Fair Weather Pagan

I admit it, I’m a fair weather Pagan. My willingness to go out and celebrate the seasons depends highly on weather conditions and temperature. This summer we started a monthly venture of going out to celebrate the full moon in a bardic way. The last session was in September because by October, the idea of standing round outside, at night, for an hour or so to share songs and stories, held no appeal whatsoever. We’ve moved to the pub, where there is less sense of the magical natural world, less of the shining full moon, but also less risk of accident, injury, or just getting very cold.

Having had chilblains during several winters, my willingness to stand around in the cold is not what it might be. Having fallen on the way out of a session in the dark – painful and embarrassing – I’m in no hurry to put myself forward for that again. Being out as a bard by the light of the full moon is a glorious thing, in the right conditions, but during a British winter, the prospect does not inspire.

There are always balances to strike between connection and viability. The younger, fitter, healthier and better resourced we are, the easier it is to do more extreme things. Gone are the days when my body can easily bear the experience of a sleepless night on the cold side of a hill.
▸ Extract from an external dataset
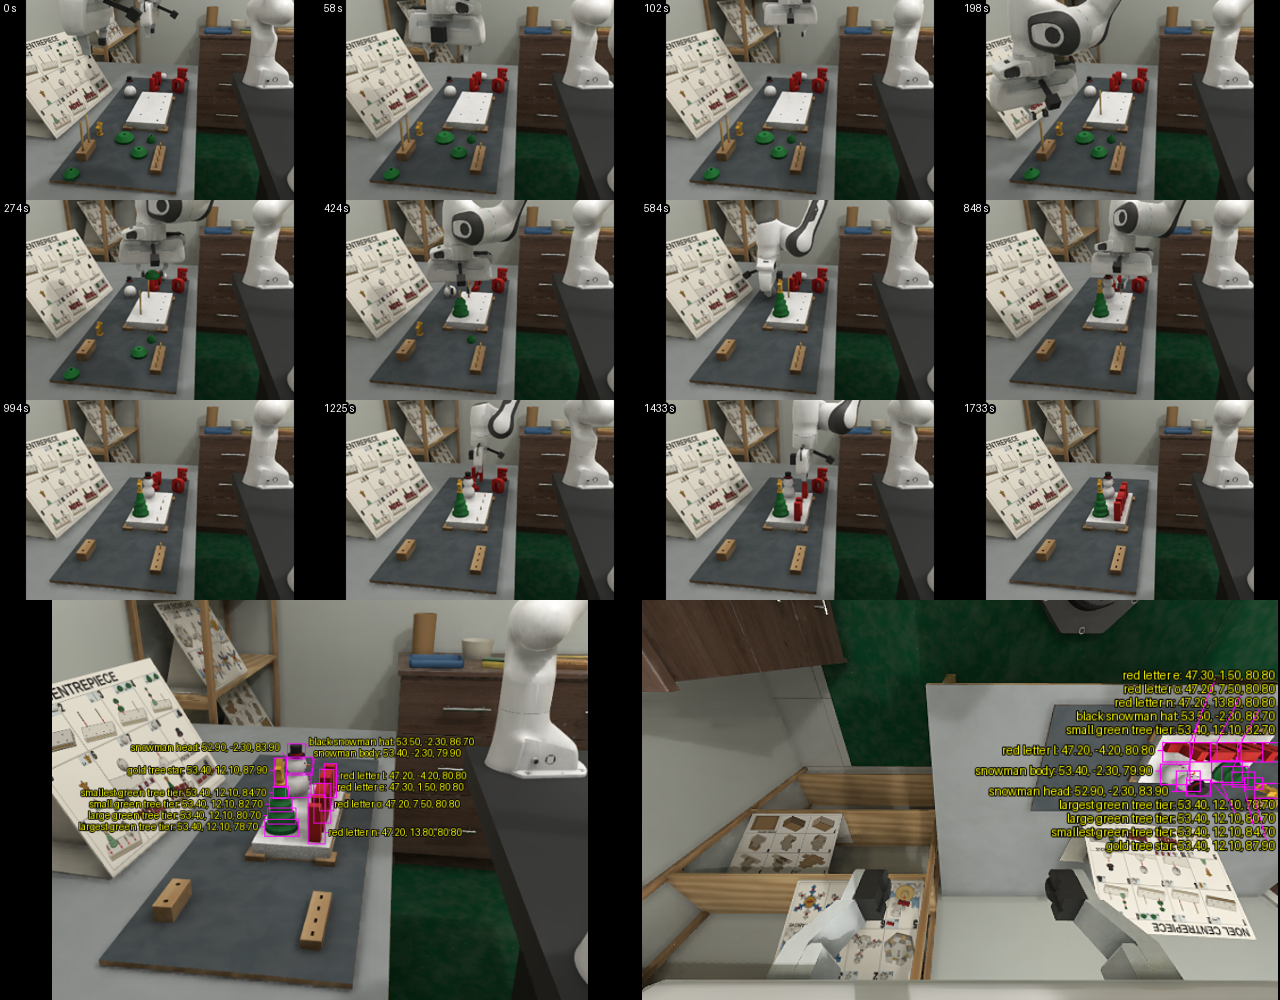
I’ll continue to connect with the seasons, but I have to do so on terms that work for me. Daytime rituals and gatherings in the winter mean better light levels for dealing with the more slippery ground conditions – be that mud or ice. Staying warm, not being out for as long, not being as far off the beaten track, are all part of how I respond to winter. Waterproof trousers and thermal socks, a flask of something warm and a flashlight. These are not things my ancient Pagan ancestors would recognise, but then that’s true for the larger percentage of how I live my life.

‘Getting back to nature’ is something we as modern Pagans can often only do because we have a car to get us there and a washing machine to deal with what nature does to our trousers. It’s easy to kid ourselves that our particular work-around is somehow more natural, or more authentic – be that ski gear, energy drinks, or thermal underwear. We don’t live close to the land and seasons in the way our ancient ancestors did. Most of us don’t have the physical capabilities, knowledge or experience to live as our ancestors did. Doing what makes sense to you is fine, but don’t avoid looking at what you’re doing.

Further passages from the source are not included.